Seknas itulah yang menjadi pembina di PT Pengayom. Lewat kepemilikan sahamnya yang 5 persen.
”Koperasi sebenarnya baik,” ujar Dr. Edi Waluyo. ”Tapi koperasi sulit bekerja sama dengan partner swasta. Apalagi asing,” tambahnya.
Bukan, koperasinya yang tidak mau, tapi partnernya yang umumnya enggan.
Padahal, untuk bisa tumbuh besar kadang diperlukan partnership.
Belum lagi citra koperasi yang saat ini sudah terlalu terkait dengan instansi pemerintah. Yakni dinas koperasi di daerah. Koperasi juga sudah kurang mandiri. Terlalu tergantung pada bantuan dan fasilitas.
Itu yang tidak akan terjadi kalau bentuknya PT.
Misalnya PT Pengayom di desa Kebon Agung itu. Tidak pernah mendapat bantuan pemerintah. Toh bisa terus berkembang.
Bahkan sudah bisa ekspor beras organik ke Amerika, Singapura, dan Prancis.

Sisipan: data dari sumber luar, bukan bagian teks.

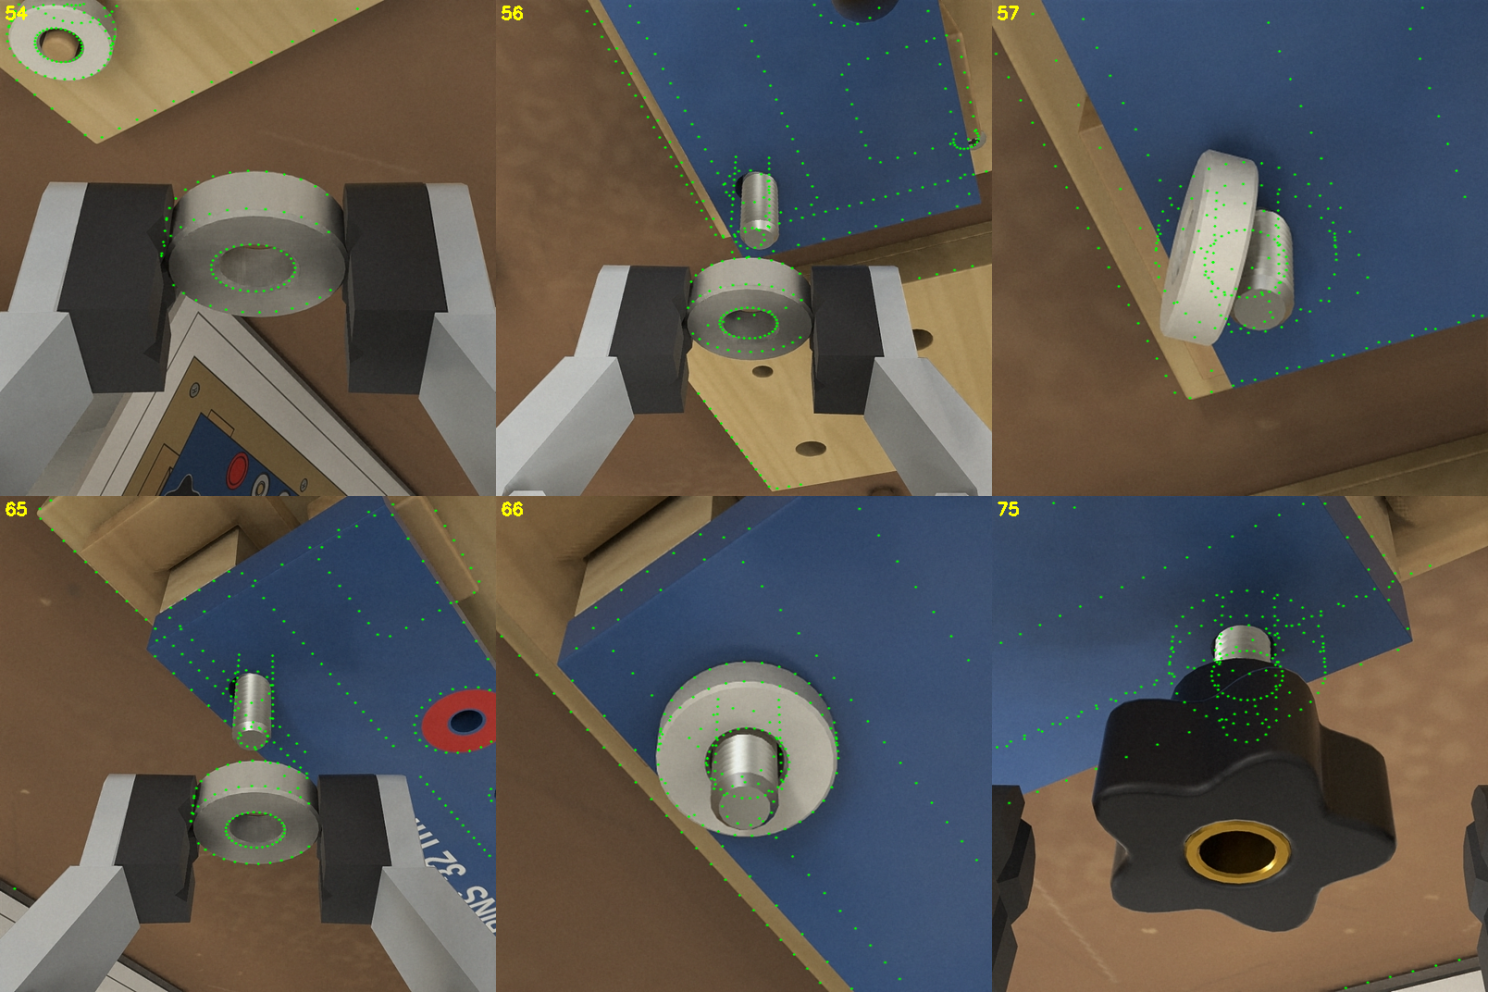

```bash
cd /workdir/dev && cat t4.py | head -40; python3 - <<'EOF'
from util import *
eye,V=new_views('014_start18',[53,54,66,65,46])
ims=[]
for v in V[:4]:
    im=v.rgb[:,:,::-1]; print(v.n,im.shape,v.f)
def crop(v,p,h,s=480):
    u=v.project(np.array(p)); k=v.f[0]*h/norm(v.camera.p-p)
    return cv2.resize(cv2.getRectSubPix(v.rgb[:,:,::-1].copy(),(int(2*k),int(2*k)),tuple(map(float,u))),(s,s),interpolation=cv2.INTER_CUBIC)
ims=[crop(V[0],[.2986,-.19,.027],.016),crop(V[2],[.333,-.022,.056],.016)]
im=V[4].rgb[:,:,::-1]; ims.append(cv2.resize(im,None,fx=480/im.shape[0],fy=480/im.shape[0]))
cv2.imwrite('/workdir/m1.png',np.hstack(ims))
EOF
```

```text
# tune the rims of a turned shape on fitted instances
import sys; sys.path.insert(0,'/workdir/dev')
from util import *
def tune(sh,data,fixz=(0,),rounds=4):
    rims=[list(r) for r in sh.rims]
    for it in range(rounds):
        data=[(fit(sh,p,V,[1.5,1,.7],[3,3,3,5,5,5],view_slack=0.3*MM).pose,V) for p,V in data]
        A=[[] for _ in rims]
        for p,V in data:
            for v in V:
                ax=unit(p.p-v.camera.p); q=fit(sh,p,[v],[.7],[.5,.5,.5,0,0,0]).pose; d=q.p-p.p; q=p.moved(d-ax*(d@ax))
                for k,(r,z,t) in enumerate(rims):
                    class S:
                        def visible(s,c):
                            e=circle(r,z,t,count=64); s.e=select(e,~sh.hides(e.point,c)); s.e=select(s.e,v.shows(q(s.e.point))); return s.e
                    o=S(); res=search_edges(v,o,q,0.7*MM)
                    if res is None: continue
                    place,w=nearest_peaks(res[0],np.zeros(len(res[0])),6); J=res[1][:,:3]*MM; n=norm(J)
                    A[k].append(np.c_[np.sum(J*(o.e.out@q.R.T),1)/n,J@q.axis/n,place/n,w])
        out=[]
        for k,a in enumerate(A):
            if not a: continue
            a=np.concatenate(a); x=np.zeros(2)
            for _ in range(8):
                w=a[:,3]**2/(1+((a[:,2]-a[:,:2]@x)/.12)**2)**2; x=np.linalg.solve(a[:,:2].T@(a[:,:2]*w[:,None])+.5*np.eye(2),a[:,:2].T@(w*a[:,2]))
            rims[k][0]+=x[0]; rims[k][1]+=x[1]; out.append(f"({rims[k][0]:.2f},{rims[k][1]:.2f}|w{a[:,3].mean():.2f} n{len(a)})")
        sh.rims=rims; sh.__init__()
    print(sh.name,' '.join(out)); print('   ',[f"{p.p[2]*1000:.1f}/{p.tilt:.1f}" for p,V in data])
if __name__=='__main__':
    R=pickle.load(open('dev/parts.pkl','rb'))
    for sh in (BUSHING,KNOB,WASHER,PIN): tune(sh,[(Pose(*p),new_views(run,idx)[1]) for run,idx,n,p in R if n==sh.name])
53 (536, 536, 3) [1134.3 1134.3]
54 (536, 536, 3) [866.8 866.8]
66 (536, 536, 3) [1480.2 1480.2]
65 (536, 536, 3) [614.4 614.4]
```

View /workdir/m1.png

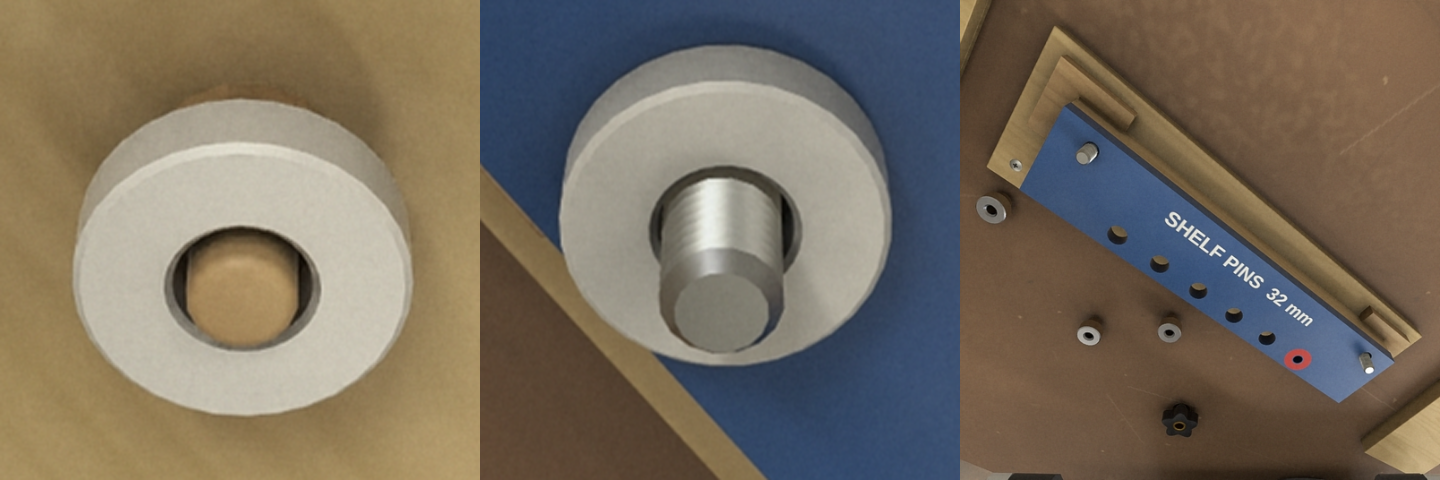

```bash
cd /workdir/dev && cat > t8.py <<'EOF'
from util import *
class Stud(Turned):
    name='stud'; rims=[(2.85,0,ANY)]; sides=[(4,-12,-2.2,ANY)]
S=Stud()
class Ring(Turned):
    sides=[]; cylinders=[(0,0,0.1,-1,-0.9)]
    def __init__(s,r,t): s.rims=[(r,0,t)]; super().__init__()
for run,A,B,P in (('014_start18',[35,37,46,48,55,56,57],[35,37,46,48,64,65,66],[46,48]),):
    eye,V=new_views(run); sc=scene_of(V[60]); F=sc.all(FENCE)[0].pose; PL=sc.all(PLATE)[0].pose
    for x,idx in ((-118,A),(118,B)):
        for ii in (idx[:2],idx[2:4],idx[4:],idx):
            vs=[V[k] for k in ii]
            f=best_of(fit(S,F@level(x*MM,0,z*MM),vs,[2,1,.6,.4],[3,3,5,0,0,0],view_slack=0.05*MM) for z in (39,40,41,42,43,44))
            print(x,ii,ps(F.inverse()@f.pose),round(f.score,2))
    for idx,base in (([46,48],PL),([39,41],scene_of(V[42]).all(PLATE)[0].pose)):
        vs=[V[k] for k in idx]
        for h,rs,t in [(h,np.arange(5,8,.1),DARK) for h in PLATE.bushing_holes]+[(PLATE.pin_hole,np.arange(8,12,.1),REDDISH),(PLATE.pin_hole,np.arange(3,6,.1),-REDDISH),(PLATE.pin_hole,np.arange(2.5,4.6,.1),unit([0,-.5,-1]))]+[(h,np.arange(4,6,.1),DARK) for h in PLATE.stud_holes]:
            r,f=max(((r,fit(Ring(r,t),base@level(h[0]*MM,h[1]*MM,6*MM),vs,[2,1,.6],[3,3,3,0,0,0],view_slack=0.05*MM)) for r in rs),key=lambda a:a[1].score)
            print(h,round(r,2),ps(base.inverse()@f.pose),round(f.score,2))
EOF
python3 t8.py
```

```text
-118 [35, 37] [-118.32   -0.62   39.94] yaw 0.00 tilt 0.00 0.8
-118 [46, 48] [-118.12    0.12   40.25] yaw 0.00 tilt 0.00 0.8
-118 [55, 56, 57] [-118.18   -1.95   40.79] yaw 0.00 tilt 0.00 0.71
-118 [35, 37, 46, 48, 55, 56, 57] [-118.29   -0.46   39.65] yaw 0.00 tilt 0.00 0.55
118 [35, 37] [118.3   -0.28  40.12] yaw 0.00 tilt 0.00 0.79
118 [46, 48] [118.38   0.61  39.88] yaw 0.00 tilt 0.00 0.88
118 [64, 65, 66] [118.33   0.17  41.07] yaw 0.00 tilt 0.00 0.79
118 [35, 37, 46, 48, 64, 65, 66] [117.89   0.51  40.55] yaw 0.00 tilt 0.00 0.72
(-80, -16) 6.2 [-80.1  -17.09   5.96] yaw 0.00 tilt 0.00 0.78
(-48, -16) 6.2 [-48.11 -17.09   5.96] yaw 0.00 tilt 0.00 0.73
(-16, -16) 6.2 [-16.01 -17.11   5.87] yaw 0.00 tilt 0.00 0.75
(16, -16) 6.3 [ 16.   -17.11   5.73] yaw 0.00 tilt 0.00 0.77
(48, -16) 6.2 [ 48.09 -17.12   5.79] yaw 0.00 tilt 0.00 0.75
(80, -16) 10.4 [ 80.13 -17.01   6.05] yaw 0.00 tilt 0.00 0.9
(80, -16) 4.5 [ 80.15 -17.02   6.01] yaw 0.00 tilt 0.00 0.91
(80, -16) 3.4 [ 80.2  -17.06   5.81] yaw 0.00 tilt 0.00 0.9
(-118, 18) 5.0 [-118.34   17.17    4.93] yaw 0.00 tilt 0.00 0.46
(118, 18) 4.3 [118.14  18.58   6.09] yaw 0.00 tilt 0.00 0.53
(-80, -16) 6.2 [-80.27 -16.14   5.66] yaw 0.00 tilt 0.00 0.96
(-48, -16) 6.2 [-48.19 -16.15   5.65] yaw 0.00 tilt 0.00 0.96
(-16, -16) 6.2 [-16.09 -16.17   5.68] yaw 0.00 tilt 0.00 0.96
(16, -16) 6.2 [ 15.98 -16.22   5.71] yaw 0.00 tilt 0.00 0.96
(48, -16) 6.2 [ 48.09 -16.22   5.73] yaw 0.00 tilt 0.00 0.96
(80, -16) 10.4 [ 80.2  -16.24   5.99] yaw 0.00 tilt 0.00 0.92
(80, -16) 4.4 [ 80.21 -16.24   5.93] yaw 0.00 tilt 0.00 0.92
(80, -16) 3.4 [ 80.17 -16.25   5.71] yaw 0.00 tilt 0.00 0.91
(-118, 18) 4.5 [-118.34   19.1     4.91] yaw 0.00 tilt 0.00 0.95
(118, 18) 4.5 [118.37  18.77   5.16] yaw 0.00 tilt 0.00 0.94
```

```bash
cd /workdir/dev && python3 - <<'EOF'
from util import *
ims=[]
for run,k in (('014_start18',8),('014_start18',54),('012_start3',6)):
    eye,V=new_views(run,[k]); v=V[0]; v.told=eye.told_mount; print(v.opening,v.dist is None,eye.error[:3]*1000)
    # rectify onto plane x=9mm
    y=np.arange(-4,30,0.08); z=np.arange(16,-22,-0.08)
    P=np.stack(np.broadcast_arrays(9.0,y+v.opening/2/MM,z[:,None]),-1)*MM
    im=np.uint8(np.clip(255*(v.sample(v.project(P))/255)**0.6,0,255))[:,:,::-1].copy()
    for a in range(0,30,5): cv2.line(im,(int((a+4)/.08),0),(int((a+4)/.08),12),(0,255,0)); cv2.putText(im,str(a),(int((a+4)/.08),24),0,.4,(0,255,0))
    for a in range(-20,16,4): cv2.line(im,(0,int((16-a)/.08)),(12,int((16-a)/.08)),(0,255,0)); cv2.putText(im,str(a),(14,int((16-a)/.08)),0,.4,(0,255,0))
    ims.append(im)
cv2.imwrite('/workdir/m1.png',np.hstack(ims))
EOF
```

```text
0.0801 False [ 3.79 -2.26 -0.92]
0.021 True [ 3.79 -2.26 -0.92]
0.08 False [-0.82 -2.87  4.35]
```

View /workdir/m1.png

Saya sampai membeli beberapa jenis beras produksi PT ini. Akan saya tulis di DI’s Way edisi berikutnya. Kapan-kapan.
Memang peralatan di pabrik beras PT Pengayom tidak sehebat yang ada di Bulog. Yang serba impor itu.
”Mesin ini buatan kami sendiri,” ujar Mahmudsyah, staf di PT itu. ”Habisnya tidak sampai Rp 1 miliar. Bisa untuk 6 ton sehari,” tambahnya.
Memang tidak terlihat ada merk asing di mesin penggilingan beras itu. Bahkan tidak ada merknya sama sekali.
Ups... Ada.
Tapi diam-diam Mahmudsyah punya 'dendam' di balik kata TAWON itu. Ia pun membisiki saya: TAWON itu singkatan Teknologi Anak Wonogiri.
Ia memimpikan suatu saat nanti Pengayom punya divisi teknologi pertanian yang cocok untuk pedesaan.